Fevereiro de 2024 em pleno carnaval entro no guia do Netflix à procura de uma série e me deparo com o lançamento do streaming: “Um dia”, em 2º lugar de audiência, e não pude deixar de pensar: pela deusa, a série que eu gostaria de ter escrito. Vem comigo que te explico.
Faz a passagem do tempo para 2010… meu aniversário em julho dentro da agência de publicidade que trabalhava naquele frenesi de sempre em termos de pauta, pressão, busca constante de validação estratégica. Era um momento em que eu já estava me perguntando se aguentaria aquele ritmo a vida toda. Eu era paga para pesquisar, buscar estratégias de posicionamento, referencias de ideias e naquele momento estávamos experimentando uma maior conexão entre planejamento e criação.
Naquele dia, o meu então diretor de criação me chamou em sua sala e ao me felicitar pelo meu aniversário me deu um livro. Um romance que era um fenômeno editorial no Reino Unido, sucesso absoluto de crítica e público e teve o roteiro adaptado para o cinema. “Um dia: Vinte anos, duas pessoas”, do escritor David Nicholls. Naquela época eu pedia minutos de conversas com Marcelo (Pires) para ele me dar dicas, orientações de como eu poderia um dia me inscrever na oficina de roteiristas da Globo. Marcelo, além de publicitário, era roteirista e estava com a repercussão fresquinha da adaptação do livro para Minissérie da Casa das 7 mulheres. Inclusive, ele me deu muitos livros tanto de escrita de roteiro quanto de boa literatura contemporânea que foram adaptados para filmes icônicos como Noites Sujas em Havana.

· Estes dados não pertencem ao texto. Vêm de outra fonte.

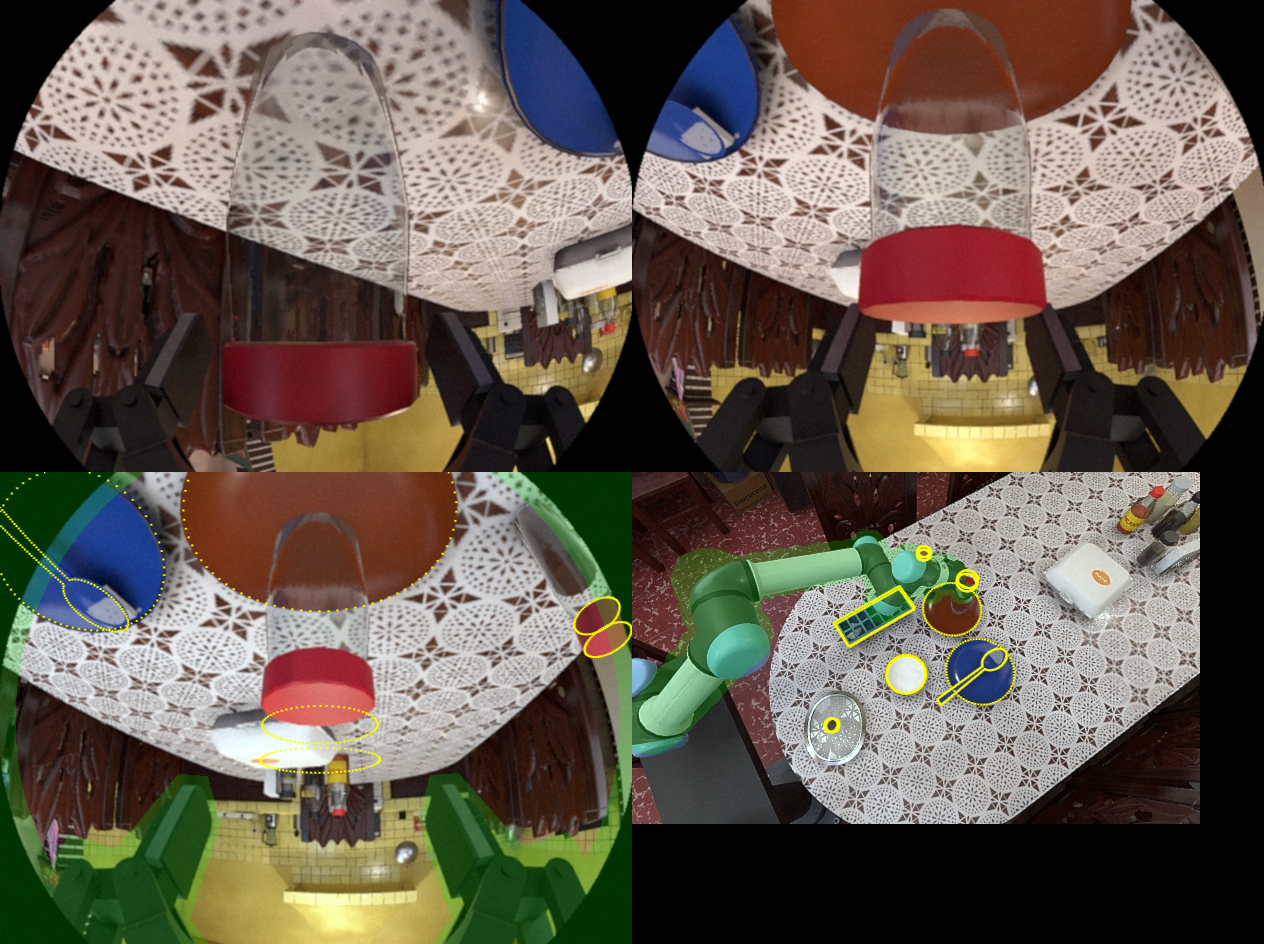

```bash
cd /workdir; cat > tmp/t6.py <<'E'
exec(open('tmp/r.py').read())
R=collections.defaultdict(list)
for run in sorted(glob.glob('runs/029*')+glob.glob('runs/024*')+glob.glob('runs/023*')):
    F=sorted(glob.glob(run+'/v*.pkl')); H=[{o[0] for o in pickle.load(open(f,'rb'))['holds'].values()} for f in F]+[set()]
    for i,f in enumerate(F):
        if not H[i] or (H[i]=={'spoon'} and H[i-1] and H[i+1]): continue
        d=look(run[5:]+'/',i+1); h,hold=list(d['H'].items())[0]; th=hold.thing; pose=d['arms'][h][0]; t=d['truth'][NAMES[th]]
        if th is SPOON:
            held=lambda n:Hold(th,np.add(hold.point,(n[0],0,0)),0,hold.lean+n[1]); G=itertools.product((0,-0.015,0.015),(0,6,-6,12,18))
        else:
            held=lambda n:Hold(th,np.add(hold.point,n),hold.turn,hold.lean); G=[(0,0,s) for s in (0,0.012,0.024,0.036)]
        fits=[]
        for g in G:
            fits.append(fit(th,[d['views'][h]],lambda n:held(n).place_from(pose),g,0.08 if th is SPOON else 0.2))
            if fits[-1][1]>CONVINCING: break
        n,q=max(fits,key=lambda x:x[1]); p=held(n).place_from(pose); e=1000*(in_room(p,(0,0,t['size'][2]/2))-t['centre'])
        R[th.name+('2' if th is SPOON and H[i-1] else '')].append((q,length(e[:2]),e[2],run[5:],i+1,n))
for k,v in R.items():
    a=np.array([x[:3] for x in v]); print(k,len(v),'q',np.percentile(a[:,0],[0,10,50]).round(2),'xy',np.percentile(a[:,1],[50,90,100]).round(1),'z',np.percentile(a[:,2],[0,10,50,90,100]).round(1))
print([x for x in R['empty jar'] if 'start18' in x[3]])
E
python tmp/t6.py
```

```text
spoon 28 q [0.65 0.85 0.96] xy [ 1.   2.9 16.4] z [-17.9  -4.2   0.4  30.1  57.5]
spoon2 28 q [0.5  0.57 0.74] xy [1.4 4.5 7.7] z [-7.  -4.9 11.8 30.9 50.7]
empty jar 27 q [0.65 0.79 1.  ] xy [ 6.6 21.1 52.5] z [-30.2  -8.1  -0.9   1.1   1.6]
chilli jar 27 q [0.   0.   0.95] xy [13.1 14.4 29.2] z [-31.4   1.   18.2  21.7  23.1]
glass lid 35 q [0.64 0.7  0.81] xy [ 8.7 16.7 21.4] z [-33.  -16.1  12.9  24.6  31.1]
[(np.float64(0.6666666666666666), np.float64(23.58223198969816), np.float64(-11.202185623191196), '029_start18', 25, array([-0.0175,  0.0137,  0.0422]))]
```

Mas vamos voltar a aquele dia… abri o livro e vi que a história era sobre Emma e Dexter, dois jovens que estudam na mesma universidade e na festa de formatura acabam ficando juntos. Um dia de 15 de julho de 1988. E a narrativa se desenrola trazendo o mesmo dia 15 de julho durante 20 anos. Só de olhar o livro percebi que seria daquelas histórias que iriam comigo para a vida, pois ela abordava em estilo totalmente denso, forte, real, dois universos: amor e a passagem da vida. Naquele momento me joguei no livro e me sentia incomodada com as escolhas deles, com os encontros e desencontros, com a roda da vida que gira entre sorte e revés.
Cheguei ao ponto de parar o livro umas três vezes e voltava, pois pensava: que f… isto… esta é a vida mesmo. E este autor britânico conseguiu captar de um jeito cruel, lindo e verdadeiro o que acontece com as nossas trajetórias. Ou seja, um livro sensacional de romance. Que mexeu comigo mais do que muita tese e teorização acadêmica. E me fez entender que minha alma é de escritora. Ao terminar o livro eu pensei: um filme não dá conta desta narrativa, um dia escrevo uma minissérie dele e mudo o final.
Passagem do tempo novamente, mas agora para o futuro: assim como Emma continuo indo e vindo na escrita em busca de um tema que eu consiga gerar a minha história autoral. E me sinto como ela (se você ver a série vai entender). Mas me sinto como a Emma da série, de Ambika Mod, não como Anne Hathaway, da primeira versão para o cinema. São duas Emmas diferentes. A de agora do Netflix traduz a personagem do livro com sua sensibilidade transgressora, livre e questionadora. Dexter… bem… Dexter é o Dexter. E, infelizmente, eu não tive um Dexter na minha vida. Mas o único spoiler que darei é que a cena da amidalite, quando ele, após se separar, vai atrás dela. É a cena mais forte que já vi. Pois ali contém o resumo de como podemos escolher viver a vida: engasgar e sufocar. Ou deixar vir e se entregar.
Alguns anos atrás esta minissérie me faria ficar remoendo que sou capaz de ter as ideias certas, mas estou no lugar errado. Como, por exemplo, ter visto o potencial desta história para série. Hoje eu já aprendi que esta é a confirmação de que devo acreditar nas ideias que penso e que um dia elas serão realizadas. Por mim ou por alguém. Isto muda tudo. Pois o ponto é: minha visão criativa vai além.
Se jogue na série… se permita pensar sobre seus Um dia. E ver se ainda dá tempo de viver Um dia marcante.